Я подошел поближе, объяснил, что забрел сюда на огонек, и, воздав хвалу находчивому приему с тенью от сетки, обнаружил перед художником, что кое-что смыслю в благородном искусстве живописи и сам не чужд этому занятию. Оставив мои слова без ответа, Бертольд сказал:
― Впрочем, что с него возьмешь, с Христиана! Лодырь, да и только! Обещался, что всю ночь со мною глаз не сомкнет, а сам небось давно спать завалился. Мне надо поспешать с работой, завтра в этой нише, может быть, ни черта не напишется, а один я сейчас ничего не смогу сделать.
Я вызвался пойти к нему в помощники. Он расхохотался, обхватил меня за плечи и воскликнул:
― Вот это отменная шутка! Что-то скажет завтра Христиан, когда увидит, что остался в дураках, а тут и без него обошлись! Так пойдемте же, незнакомый собрат и товарищ по ремеслу: перво-наперво помогите мне строить!

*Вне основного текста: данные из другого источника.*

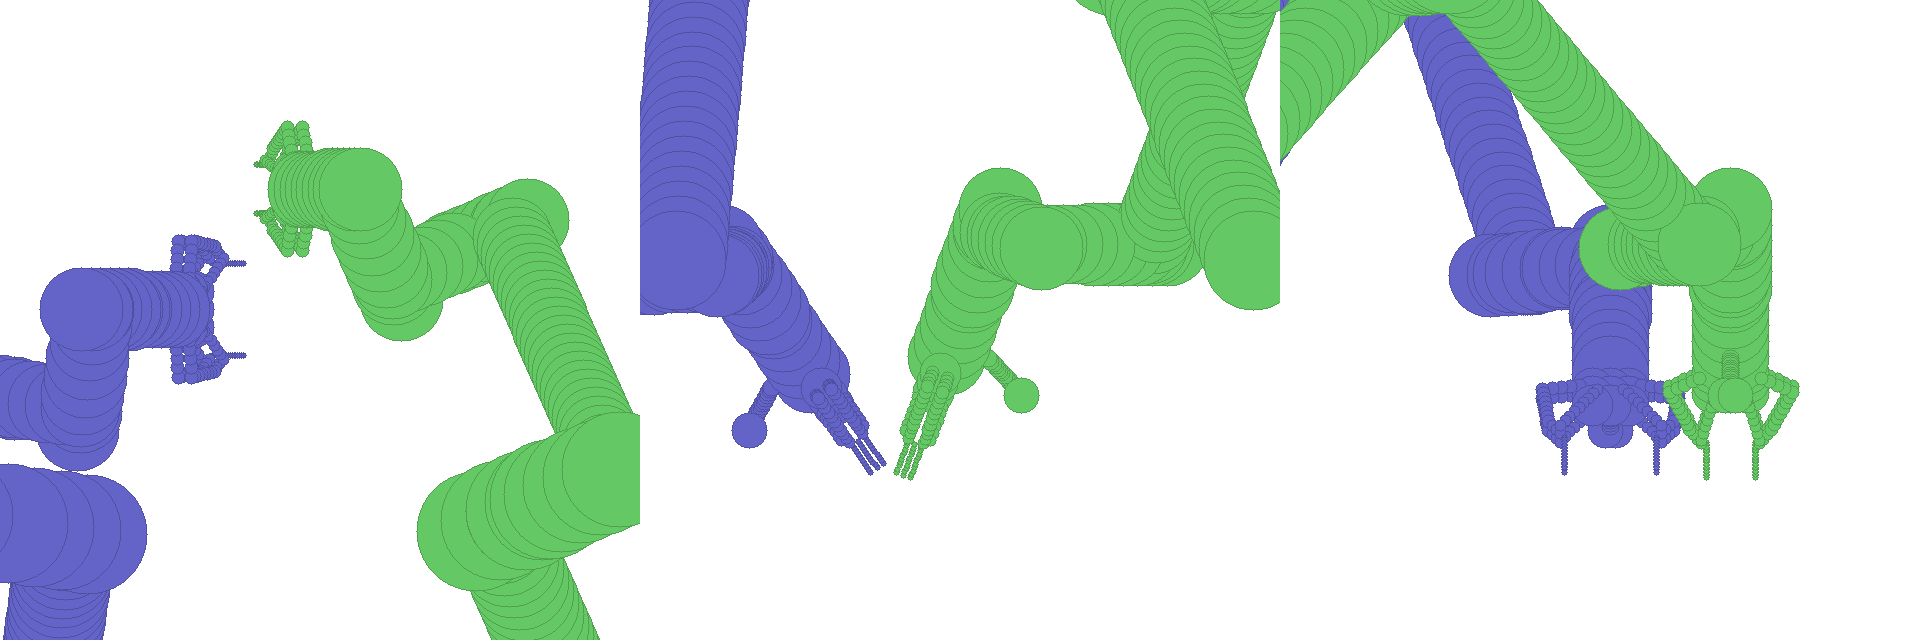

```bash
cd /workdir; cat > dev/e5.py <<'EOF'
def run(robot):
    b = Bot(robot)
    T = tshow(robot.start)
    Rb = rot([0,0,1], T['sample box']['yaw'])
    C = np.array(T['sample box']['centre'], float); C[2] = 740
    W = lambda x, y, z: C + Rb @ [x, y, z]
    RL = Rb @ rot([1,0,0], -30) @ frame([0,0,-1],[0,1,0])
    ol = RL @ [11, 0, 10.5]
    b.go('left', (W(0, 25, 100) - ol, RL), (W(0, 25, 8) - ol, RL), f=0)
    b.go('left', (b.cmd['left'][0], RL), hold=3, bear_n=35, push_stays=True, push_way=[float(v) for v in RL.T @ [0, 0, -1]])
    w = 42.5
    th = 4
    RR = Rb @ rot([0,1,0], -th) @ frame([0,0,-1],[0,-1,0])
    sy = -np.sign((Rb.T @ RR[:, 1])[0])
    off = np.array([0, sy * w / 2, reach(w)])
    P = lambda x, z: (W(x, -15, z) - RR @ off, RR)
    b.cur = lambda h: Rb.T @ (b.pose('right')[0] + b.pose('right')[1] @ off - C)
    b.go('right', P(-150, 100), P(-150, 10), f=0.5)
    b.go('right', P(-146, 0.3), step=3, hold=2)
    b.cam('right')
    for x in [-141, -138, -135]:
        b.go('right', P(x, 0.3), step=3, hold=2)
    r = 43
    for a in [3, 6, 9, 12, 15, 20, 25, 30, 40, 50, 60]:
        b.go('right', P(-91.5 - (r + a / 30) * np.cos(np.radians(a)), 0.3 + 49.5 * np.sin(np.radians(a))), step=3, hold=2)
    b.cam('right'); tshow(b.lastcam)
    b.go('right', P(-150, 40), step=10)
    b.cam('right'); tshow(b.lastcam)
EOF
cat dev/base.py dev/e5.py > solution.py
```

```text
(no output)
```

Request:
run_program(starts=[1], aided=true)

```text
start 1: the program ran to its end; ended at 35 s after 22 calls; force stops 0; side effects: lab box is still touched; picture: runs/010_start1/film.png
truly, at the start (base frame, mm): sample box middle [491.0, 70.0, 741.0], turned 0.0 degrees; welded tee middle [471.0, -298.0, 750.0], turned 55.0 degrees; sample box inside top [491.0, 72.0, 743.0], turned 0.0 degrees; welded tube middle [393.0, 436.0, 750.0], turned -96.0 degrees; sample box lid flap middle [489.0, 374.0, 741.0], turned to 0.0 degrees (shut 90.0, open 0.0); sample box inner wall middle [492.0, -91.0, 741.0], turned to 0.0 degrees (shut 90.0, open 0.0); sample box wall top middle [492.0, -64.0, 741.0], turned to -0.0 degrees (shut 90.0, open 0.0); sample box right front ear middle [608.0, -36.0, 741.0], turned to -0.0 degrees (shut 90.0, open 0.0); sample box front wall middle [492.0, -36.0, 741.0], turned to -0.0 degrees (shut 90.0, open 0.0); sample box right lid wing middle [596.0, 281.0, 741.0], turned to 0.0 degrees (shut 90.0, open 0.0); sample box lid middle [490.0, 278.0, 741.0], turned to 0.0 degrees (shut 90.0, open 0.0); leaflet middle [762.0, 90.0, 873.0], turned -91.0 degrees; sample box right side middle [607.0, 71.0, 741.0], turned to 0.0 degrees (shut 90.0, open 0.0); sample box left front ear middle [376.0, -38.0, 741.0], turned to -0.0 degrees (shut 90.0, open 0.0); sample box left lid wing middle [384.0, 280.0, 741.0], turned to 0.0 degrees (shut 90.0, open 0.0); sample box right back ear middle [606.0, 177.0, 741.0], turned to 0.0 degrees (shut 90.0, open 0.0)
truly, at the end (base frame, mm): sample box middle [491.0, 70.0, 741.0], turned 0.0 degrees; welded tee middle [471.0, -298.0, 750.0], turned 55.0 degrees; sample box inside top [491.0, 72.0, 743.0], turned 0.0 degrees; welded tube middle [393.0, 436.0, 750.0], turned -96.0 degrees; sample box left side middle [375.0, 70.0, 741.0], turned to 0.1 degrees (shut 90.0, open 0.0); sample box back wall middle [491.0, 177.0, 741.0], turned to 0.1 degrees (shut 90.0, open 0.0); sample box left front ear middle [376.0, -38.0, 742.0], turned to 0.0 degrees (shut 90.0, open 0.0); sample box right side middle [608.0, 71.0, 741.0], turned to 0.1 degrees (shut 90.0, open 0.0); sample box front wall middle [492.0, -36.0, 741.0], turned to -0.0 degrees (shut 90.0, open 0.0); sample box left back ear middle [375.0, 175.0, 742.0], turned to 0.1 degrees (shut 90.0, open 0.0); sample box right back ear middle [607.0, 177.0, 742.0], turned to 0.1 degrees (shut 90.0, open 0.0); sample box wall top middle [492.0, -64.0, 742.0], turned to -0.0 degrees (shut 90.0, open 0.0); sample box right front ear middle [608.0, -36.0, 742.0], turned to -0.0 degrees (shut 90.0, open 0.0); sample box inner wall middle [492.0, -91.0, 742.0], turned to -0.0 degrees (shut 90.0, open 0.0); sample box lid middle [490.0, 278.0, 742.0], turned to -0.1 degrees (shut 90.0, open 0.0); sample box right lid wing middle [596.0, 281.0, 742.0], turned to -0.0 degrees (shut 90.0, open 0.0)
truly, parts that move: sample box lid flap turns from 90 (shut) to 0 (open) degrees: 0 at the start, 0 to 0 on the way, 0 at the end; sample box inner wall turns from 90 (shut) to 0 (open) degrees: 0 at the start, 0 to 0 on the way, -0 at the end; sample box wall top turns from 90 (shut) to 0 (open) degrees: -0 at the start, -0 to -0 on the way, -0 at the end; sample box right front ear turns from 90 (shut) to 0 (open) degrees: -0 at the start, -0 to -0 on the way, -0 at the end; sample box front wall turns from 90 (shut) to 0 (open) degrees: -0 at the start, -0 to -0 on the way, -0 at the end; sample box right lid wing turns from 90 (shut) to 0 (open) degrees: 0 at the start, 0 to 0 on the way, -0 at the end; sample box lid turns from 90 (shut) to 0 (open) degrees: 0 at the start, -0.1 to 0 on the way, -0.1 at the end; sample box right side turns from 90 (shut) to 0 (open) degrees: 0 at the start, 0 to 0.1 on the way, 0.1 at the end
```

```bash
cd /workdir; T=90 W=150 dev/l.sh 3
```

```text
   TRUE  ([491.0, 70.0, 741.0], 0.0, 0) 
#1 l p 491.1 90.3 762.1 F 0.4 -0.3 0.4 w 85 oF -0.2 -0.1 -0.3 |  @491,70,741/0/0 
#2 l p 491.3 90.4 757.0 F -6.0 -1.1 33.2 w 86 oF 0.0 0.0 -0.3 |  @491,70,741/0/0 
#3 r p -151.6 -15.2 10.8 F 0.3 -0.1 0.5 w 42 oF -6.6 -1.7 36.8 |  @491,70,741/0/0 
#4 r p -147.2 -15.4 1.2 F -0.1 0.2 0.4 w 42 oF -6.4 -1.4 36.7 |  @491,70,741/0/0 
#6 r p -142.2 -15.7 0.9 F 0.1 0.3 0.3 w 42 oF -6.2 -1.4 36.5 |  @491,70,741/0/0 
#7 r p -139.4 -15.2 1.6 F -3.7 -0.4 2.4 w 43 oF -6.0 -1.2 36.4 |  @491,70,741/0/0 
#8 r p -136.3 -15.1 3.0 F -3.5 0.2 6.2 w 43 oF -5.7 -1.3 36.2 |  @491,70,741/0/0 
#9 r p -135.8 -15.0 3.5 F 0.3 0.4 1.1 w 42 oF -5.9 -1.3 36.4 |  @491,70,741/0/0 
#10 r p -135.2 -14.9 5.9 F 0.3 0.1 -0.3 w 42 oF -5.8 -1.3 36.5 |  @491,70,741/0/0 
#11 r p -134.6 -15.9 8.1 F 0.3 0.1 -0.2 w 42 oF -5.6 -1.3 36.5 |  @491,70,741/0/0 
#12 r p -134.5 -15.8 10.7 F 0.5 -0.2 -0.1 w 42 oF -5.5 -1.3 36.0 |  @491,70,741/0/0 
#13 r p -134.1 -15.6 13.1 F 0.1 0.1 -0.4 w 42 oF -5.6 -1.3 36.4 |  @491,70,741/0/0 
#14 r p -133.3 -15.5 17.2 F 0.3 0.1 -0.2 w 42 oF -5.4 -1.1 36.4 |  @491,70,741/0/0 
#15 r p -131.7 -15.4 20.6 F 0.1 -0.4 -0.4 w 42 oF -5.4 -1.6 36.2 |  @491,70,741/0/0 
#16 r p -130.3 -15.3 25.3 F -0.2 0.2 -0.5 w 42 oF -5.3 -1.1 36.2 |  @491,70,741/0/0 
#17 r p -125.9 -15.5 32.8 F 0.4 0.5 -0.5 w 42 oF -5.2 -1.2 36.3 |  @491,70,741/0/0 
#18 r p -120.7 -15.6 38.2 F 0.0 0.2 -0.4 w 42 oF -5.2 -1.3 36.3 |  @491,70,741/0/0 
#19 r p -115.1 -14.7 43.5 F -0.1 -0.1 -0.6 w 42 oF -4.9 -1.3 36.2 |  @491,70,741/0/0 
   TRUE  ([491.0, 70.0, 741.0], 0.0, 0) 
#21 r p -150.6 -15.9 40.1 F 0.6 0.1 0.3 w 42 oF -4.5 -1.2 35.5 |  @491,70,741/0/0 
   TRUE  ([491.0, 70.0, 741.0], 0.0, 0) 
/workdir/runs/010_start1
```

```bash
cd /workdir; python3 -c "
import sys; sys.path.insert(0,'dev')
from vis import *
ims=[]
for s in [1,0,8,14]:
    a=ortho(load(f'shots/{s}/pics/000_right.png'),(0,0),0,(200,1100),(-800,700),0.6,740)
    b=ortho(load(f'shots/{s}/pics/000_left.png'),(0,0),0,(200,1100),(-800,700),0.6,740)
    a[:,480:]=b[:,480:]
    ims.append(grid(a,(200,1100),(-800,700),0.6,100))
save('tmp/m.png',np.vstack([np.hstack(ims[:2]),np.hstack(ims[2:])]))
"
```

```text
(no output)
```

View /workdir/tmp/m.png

Он зажег несколько свечей, мы с ним бегом приволокли на нужное место козлы и доски, и скоро возле ниши поднялся высокий помост.
― Ну, теперь веселей за дело! ― сказал Бертольд, а сам уже взбирался наверх.
Я только дивился, с какой быстротой Бертольд переводил эскиз на стену; он бойко и без единой ошибки вычерчивал свои линии, рисунок его был точен и чист. У меня тоже был кое-какой навык в этом деле, и я старательно помогал художнику: то поднимаясь наверх, то спускаясь вниз, я прикладывал к нужной отметке длинную линейку, затачивал и подавал угольки и т. д.
― А вы, оказывается, дельный помощник, ― весело воскликнул Бертольд.